2.8 KiB
Building the plugin
These are some basic notes on building the plugin
yarn
The subscription-manager plugin for cockpit is built using webpack 2.x. Although npm can be used to install the various dependencies, it is recommended to install yarn and use it instead:
yarn install
After this command finishes, all the node_modules will be installed.
babel
The .babelrc file contains the settings for the various things babel can do, namely transform es6 to es5 code, and to transform react jsx code to regular javascript. When building, the webpack.config.js setting will output a bundled file in ./build/bundle.js. It will run the babel-loader plugin to transform es6 to es5
TODO: Figure out how to configure babelrc to transform jsx code
index.js
This is the entry point for webpack, and will most likely contain the main parent react component.
Directory layout
The main package files are located in the src directory. These are processed during compilation and packaging.
Building
You can use make to compile to code or make install to compile and install in /usr/share/cockpit/.

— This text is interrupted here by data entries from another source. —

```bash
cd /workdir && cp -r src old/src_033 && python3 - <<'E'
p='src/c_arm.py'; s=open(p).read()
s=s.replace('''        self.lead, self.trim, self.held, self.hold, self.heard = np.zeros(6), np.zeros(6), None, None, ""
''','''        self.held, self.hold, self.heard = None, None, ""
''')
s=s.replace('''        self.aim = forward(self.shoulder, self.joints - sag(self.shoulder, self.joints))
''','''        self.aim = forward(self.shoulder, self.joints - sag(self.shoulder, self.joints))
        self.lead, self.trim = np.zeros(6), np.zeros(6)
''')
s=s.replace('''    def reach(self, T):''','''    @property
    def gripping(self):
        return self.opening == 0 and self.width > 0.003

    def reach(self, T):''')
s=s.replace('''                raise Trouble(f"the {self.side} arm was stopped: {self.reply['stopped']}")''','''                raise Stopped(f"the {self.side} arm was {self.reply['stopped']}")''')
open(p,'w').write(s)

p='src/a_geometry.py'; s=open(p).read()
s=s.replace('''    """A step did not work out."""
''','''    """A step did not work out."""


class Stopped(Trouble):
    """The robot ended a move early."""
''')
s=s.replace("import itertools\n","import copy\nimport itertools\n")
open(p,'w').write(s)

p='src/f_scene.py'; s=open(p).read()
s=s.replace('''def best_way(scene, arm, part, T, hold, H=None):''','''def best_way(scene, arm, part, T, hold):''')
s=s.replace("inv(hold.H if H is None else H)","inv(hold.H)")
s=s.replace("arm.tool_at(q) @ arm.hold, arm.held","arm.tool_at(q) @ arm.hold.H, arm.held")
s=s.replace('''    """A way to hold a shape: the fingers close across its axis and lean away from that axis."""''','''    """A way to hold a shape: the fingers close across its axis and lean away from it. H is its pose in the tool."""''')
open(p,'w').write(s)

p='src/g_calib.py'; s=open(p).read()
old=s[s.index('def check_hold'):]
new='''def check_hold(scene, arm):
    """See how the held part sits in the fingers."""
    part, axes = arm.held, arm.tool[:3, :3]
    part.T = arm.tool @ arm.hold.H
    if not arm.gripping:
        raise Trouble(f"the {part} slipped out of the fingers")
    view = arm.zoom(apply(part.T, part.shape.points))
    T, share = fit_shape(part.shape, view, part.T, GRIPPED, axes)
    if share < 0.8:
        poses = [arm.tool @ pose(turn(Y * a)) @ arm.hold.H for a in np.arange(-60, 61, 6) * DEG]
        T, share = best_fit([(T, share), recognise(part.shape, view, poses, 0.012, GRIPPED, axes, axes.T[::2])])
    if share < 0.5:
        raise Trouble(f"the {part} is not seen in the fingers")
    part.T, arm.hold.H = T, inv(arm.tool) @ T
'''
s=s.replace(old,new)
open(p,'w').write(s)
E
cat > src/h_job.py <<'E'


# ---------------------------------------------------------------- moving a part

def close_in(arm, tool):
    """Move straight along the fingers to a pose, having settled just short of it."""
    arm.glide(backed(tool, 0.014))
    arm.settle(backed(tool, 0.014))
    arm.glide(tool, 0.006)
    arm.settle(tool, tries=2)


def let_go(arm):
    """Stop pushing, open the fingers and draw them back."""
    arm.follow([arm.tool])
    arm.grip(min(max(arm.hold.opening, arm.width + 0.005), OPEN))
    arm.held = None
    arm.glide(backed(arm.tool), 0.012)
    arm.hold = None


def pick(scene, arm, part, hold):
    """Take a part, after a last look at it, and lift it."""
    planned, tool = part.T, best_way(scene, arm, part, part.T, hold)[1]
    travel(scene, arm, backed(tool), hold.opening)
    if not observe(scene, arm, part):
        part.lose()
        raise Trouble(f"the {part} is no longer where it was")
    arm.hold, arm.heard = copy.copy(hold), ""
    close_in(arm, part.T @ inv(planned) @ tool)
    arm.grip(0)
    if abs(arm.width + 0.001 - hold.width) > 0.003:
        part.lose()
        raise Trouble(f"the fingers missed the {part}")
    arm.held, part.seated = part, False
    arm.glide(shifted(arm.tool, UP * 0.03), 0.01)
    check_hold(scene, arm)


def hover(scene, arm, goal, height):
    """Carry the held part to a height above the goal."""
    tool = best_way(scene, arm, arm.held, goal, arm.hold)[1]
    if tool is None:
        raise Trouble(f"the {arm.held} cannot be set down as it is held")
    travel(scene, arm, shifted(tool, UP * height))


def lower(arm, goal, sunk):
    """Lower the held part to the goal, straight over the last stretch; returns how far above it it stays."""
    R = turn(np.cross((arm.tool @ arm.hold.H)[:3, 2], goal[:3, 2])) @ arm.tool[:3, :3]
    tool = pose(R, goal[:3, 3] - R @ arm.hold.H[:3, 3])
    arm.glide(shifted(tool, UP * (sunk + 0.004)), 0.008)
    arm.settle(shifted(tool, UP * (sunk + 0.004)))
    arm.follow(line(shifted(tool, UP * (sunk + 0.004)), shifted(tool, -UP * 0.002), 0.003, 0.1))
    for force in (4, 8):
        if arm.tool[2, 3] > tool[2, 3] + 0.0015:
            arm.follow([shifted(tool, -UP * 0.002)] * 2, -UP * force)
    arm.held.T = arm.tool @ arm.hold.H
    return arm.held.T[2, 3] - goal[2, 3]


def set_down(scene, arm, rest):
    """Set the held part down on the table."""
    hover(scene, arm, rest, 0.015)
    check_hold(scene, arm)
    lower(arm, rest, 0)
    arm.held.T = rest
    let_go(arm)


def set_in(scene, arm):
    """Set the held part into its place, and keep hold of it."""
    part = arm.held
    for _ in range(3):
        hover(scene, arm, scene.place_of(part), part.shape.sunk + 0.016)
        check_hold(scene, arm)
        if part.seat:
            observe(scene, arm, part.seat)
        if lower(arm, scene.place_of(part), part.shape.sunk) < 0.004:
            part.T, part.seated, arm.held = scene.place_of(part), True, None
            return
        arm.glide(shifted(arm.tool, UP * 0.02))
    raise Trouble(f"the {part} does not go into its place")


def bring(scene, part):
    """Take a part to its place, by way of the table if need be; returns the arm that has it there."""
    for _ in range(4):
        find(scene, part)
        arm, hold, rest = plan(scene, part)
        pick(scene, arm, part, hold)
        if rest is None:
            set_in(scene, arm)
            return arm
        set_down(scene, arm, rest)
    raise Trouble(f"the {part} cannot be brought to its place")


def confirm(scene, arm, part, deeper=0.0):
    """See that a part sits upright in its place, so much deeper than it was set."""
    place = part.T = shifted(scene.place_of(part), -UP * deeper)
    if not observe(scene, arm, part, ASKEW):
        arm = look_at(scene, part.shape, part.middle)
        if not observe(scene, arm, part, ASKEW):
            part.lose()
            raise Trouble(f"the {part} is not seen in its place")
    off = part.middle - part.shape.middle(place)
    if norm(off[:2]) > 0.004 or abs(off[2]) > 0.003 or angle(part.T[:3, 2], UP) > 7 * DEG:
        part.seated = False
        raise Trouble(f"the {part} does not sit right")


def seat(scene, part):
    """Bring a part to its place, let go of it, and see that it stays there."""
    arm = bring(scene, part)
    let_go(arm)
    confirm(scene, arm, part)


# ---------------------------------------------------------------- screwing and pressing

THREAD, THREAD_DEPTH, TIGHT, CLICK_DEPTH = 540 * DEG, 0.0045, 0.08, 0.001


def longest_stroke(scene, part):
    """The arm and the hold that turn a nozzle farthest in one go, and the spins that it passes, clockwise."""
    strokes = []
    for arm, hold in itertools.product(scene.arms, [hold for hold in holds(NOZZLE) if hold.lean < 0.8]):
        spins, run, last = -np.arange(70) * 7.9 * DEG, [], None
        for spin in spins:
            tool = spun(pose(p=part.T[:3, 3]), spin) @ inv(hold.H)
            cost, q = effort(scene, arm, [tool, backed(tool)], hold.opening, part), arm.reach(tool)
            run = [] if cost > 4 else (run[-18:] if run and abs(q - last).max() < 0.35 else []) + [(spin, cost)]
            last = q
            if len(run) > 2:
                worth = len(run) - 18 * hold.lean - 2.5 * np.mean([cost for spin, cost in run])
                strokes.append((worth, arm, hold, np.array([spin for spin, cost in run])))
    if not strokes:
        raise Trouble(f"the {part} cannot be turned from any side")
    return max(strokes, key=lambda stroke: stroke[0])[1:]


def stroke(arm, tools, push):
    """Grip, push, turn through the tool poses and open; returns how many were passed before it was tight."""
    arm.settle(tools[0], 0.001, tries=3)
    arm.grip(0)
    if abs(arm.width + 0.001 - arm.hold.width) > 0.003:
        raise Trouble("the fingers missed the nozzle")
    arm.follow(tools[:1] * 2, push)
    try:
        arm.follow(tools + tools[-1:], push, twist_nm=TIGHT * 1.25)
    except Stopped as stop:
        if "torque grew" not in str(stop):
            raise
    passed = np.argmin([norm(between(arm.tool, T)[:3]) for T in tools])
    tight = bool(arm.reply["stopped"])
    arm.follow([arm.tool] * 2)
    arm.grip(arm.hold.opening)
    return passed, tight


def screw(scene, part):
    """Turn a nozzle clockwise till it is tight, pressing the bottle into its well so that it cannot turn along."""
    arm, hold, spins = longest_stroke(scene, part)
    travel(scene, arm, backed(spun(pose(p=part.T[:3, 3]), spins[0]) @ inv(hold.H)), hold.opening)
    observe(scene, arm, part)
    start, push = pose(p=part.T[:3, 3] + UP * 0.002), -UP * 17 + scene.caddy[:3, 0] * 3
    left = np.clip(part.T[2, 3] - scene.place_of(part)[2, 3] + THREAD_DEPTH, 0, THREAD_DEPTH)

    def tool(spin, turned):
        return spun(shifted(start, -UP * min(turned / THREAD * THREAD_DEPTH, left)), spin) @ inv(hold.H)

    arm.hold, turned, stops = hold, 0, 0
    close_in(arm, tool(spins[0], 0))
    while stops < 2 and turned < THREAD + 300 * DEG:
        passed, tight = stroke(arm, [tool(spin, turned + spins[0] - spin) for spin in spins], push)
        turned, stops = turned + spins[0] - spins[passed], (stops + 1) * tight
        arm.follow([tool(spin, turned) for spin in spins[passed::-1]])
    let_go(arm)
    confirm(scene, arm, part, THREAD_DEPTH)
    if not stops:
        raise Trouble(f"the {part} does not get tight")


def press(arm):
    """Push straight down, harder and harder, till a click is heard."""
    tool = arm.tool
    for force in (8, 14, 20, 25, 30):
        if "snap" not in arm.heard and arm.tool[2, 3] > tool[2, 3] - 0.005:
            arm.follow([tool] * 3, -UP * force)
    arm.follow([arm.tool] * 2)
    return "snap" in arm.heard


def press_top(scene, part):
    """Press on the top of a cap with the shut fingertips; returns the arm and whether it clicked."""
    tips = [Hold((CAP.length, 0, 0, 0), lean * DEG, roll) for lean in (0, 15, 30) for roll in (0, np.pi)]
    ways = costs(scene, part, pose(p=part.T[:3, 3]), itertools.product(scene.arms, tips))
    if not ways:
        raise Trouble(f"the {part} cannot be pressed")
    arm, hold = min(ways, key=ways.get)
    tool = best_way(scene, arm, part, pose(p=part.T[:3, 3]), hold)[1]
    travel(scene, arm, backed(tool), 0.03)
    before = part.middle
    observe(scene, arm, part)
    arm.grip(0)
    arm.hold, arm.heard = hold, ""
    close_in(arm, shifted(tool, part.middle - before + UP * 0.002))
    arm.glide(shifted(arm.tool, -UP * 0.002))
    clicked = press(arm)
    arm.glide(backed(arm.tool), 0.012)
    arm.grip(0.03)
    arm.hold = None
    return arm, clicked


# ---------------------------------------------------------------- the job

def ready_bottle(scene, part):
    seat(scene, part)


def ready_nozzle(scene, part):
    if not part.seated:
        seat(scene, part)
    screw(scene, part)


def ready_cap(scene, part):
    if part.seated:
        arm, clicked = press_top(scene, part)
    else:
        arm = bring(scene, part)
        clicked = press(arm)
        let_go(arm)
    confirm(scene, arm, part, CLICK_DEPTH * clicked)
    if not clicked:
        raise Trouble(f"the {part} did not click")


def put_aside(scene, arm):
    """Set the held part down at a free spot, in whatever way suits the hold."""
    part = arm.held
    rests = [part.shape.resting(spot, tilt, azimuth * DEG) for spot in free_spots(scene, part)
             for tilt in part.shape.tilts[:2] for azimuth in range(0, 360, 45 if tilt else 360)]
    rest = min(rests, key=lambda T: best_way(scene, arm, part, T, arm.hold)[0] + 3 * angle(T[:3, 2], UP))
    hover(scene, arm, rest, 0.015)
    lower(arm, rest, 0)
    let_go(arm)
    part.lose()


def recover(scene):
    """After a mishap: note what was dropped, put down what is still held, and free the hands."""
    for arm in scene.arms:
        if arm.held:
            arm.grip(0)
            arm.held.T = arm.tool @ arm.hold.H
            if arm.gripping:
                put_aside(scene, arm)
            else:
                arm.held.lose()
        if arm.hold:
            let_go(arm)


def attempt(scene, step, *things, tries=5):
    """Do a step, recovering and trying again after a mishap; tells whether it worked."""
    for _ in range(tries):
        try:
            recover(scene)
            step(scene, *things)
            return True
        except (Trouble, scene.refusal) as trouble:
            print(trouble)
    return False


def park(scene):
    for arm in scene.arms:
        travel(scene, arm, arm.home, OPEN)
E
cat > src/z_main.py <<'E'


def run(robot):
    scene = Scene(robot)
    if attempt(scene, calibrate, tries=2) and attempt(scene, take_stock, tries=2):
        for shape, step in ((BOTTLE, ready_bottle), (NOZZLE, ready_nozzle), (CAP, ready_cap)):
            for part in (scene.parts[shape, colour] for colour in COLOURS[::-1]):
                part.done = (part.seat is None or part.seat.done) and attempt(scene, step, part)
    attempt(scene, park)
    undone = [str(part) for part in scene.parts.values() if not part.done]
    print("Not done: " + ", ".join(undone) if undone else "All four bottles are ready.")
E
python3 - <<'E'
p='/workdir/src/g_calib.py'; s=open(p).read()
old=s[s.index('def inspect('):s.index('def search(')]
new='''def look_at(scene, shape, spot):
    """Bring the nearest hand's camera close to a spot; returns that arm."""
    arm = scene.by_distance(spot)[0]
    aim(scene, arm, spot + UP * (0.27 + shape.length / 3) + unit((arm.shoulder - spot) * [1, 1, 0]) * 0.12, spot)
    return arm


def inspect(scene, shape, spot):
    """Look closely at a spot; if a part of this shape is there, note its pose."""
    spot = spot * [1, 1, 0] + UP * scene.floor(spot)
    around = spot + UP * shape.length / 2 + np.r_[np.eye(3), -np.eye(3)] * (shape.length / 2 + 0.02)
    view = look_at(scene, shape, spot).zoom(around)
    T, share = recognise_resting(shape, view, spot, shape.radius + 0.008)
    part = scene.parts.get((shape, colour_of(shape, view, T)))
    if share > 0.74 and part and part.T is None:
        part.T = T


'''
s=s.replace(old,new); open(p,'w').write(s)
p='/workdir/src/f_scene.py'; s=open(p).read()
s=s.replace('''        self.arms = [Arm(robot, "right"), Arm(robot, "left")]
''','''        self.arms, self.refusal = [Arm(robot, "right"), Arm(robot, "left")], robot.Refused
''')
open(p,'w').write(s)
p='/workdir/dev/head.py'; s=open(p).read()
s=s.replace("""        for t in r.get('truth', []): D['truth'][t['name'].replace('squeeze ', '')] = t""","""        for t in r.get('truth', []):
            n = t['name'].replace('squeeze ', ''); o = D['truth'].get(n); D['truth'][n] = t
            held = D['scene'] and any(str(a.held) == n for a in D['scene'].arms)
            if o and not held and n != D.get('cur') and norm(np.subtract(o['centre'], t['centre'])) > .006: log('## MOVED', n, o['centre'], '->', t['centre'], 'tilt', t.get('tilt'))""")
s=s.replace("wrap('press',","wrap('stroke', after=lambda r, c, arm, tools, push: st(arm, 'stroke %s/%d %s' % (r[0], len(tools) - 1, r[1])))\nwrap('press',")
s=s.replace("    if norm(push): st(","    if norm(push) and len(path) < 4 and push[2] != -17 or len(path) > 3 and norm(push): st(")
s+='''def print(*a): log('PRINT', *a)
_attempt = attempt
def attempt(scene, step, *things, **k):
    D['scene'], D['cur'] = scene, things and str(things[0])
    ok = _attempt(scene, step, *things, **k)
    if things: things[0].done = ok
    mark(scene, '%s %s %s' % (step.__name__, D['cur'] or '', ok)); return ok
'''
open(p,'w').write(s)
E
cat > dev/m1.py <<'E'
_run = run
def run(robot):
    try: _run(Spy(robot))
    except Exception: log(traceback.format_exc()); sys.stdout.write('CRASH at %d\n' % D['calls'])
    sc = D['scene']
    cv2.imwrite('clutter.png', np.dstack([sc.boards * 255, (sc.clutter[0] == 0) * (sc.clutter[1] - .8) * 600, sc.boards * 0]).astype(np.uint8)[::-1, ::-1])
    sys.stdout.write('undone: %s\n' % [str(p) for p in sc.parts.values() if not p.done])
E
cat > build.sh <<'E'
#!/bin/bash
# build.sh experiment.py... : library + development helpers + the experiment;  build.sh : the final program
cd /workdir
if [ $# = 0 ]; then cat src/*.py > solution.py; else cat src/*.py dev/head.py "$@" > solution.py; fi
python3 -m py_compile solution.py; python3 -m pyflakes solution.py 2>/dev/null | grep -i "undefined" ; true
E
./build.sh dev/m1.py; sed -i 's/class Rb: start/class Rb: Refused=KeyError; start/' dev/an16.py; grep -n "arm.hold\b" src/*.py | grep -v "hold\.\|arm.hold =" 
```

The convenience make targets srpm and rpm build the source and binary rpms, respectively. Both of these make
use of the dist-gzip target, which is used to generate the distribution tarball. In production mode, source files
are automatically minified and compressed. Set NODE_ENV=production if you want to duplicate this behavior.
Optionally, you can use yarn or npm to run the build, both of which in turn call webpack:
yarn run build
or alternatively if you didn't install yarn:
npm run build
This works because the package.json file has a scripts object, and the build key tells us to run the webpack command with the build option.
Why do it this way instead of just doing npm install -g webpack and then webpack build? By doing that, different
users trying to build the plugin might have different versions of webpack installed. By installing webpack as a dev
dependency, and then using yarn or npm to run a command, it will use the webpack version installed locally.
Hacking with webpack
A fairly simple workflow for development uses webpack directly and doesn't require root privileges.
First, ensure that all dependencies are met and the code compiles:
npm install
make
Then, link the dist directory in a place where cockpit can find it, without installing to the system directory.
Call the following script from the git checkout:
ln -s ./dist subscription-manager
Then use webpack to monitor the filesystem for changes, also from the git checkout:
webpack --watch
After logging into Cockpit, you can refresh the page to load the newly built code after each change to the source files.